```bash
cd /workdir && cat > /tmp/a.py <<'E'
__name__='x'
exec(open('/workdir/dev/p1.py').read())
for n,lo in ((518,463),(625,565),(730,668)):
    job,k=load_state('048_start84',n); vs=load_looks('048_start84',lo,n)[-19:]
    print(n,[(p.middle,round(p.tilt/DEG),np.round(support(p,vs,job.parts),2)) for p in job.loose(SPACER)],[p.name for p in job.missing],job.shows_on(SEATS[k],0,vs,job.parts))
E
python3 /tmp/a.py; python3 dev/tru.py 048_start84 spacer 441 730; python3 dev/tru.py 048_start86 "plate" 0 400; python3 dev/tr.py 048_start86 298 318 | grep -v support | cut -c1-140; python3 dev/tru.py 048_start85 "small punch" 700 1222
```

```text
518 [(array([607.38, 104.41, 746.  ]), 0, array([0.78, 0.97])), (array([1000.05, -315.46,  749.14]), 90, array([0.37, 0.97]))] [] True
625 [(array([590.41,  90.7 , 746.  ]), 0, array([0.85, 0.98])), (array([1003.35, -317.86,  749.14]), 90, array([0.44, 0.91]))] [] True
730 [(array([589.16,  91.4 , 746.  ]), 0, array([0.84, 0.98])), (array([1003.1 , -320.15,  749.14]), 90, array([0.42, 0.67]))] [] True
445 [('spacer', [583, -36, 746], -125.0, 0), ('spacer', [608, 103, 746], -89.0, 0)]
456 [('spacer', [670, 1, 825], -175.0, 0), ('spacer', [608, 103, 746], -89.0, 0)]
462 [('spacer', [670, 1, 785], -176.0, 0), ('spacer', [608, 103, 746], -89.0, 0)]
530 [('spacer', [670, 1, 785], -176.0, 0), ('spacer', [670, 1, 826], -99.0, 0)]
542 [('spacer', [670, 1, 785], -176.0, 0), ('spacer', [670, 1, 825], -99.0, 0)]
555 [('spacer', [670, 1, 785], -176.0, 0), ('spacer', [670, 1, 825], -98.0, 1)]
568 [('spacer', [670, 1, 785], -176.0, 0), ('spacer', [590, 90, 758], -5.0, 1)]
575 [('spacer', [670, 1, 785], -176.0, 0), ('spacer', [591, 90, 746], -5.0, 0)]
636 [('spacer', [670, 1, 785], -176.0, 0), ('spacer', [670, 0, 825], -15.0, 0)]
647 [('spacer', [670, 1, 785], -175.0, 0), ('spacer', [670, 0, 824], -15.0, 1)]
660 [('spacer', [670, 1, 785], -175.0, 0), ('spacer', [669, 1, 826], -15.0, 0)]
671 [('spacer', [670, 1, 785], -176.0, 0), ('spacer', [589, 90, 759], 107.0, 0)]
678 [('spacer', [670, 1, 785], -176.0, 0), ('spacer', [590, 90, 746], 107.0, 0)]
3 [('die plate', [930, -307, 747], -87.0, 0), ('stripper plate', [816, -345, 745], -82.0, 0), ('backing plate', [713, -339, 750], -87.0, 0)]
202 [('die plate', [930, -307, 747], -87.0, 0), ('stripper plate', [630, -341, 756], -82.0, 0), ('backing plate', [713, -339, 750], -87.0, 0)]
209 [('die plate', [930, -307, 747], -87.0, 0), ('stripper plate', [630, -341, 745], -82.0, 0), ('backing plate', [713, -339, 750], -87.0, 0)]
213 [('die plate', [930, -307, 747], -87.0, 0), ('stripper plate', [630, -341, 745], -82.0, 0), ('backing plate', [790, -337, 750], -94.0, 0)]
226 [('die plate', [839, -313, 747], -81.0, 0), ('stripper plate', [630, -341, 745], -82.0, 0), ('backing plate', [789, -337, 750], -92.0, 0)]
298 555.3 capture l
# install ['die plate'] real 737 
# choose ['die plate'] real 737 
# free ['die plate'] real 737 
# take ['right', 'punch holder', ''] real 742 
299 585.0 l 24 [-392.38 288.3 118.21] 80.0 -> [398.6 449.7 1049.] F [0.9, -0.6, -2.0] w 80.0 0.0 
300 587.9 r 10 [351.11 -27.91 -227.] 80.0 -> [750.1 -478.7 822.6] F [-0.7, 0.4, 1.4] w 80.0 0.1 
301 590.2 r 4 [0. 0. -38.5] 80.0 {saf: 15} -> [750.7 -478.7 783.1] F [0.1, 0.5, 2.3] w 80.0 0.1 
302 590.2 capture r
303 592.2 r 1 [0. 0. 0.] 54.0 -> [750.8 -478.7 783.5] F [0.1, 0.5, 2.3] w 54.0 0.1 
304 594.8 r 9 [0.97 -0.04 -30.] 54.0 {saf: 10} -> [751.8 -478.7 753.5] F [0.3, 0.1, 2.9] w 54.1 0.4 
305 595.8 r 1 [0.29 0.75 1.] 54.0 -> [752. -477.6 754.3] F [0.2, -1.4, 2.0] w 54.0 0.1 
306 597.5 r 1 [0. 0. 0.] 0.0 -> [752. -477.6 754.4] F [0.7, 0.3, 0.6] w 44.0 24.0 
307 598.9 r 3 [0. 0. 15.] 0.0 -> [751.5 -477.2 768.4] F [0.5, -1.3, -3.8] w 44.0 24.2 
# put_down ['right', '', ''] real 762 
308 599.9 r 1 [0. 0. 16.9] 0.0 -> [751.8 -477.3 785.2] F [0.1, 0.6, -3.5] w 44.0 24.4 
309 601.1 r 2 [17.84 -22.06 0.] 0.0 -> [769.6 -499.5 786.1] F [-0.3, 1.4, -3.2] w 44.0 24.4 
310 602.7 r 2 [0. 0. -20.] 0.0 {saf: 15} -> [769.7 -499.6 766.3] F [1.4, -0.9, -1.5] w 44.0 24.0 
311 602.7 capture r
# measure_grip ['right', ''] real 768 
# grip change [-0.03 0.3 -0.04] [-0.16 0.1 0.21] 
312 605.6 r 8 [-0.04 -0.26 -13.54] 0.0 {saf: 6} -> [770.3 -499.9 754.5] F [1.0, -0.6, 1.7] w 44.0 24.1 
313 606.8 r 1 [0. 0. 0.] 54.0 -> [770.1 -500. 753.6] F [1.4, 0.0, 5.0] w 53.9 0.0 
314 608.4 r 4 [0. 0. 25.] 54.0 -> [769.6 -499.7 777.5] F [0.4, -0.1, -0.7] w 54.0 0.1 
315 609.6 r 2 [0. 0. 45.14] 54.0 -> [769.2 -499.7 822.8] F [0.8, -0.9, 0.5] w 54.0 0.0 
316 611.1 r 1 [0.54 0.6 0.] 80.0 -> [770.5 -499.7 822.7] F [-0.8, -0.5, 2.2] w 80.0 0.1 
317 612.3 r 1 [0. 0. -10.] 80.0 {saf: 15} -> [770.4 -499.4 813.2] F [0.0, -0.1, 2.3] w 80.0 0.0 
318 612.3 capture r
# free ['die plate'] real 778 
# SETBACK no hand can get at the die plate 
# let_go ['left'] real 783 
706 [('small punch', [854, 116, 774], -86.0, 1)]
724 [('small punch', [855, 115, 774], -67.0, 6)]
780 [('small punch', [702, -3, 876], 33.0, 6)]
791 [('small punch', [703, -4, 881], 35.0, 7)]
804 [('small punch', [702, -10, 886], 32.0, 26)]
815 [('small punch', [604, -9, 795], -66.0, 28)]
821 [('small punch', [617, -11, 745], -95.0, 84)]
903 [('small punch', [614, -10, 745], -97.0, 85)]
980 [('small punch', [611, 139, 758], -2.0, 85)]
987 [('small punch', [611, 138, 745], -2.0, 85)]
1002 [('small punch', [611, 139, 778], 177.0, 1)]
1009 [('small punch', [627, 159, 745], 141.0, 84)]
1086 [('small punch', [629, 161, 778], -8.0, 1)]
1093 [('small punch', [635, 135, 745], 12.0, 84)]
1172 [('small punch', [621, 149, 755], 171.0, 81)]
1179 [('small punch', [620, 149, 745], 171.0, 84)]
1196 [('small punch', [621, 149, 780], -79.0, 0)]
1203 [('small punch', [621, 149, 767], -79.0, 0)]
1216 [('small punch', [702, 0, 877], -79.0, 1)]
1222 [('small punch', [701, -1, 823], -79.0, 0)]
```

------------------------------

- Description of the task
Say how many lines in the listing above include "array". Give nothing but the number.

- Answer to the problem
3